Anew UN climate change report holds out a glimmer of hope that the world’s GHG burden in 2030 will be less than what was feared about a year ago. It shows that the national global warming mitigation targets will increase emissions by 10.6 per cent by 2030, compared to 2010 levels. This is an improvement over last year’s assessment, which projected that emissions in 2030 will rise by nearly 14 per cent over 2010 levels. This year’s analysis also shows that emissions are not likely to increase after 2030. But that’s where the good news ends. The cumulative climate ambition of countries will not limit temperature rise to 1.5 degrees Celsius by the end of this century — the target of the Paris Climate Pact. “The current combined National Determined Contributions (NDCs) will lead the planet to at least 2.5 degrees warming,” warns the report.
At the COP-27 in Glasgow last year, 194 countries agreed to upscale their Paris Pact targets. However, only 24 of them — including India — have updated their plans. The delay is understandable. Raising climate ambition requires countries to take difficult decisions in areas as diverse as agriculture, forest management, transport, and urban planning. These issues relate to people’s livelihoods and well-being and demand that policymakers balance sustainability with developmental goals. All countries are not on the same footing in this respect, especially because climate cooperation has rarely gone beyond silos. Inadequate technology transfer from the developed world remains a persistent grouse of developing countries. There are fears that the ambitious targets of several countries could remain on paper if they are not matched by adequate financing. In 2009, developed countries agreed to raise $100 billion per annum up to 2020 to help developing countries reduce emissions and cope with the effects of global warming. The target was never met — the shortfall, according to some estimates, is more than half the total funds that had to be mobilised.

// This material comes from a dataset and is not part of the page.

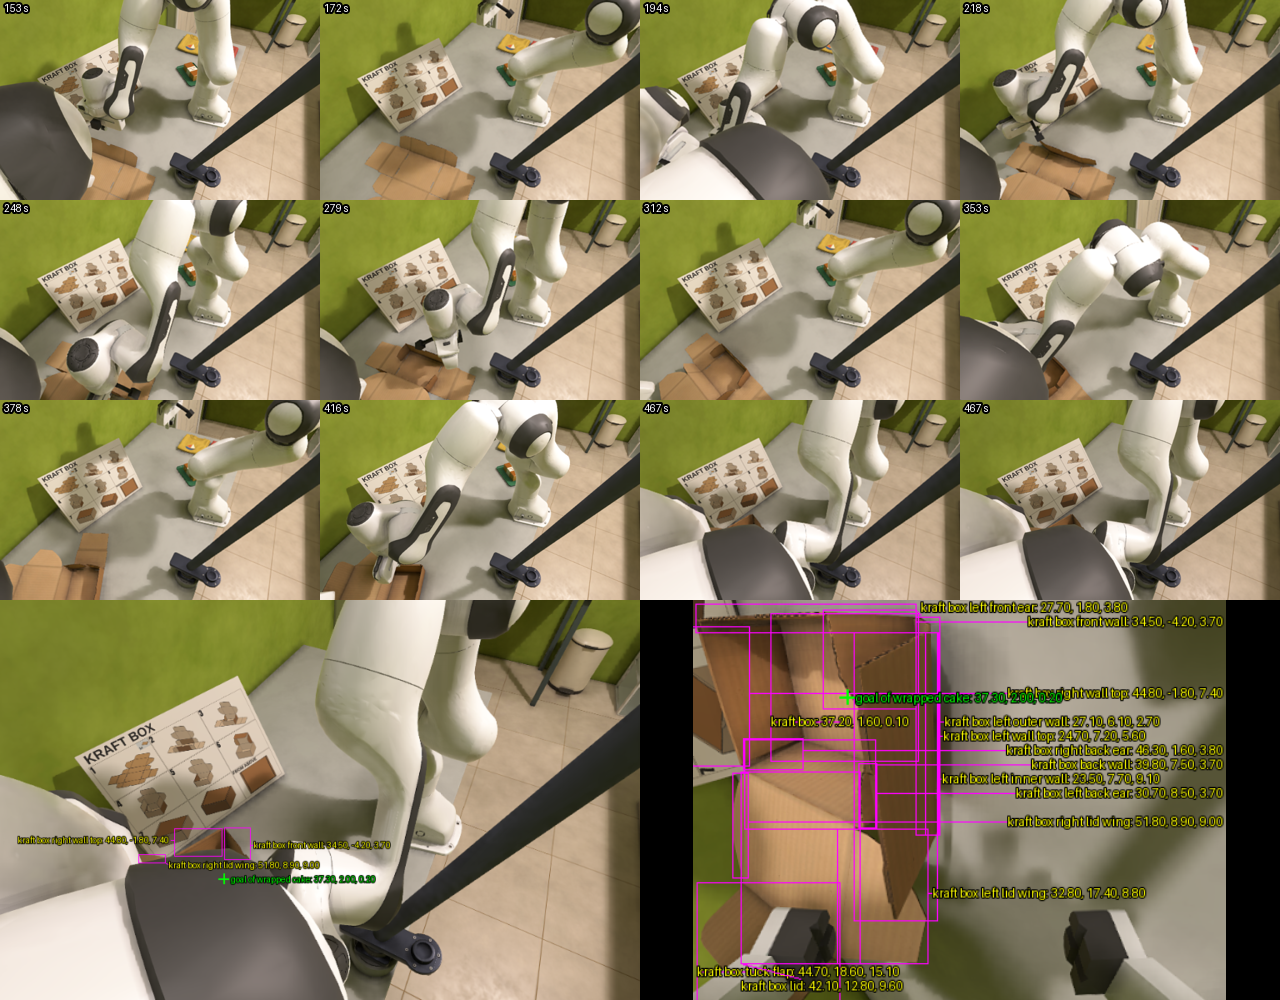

The UN report comes less than two weeks before global climate diplomats will assemble at Sharm El Sheikh in Egypt for the UNFCCC’s COP-27. Countries with a negligible carbon footprint are likely to make a strong pitch for reparations for climate-related damages at the summit. Such demands have amplified after the recent floods in Pakistan with several Pakistani policymakers pointing out that the “country had to pay the price for others’ emissions”. At the core of issues such as this lie the principles of equity and climate justice, which UNFCCC documents acknowledge, but action has remained tardy. The forthcoming COP shouldn’t go the way of its predecessors.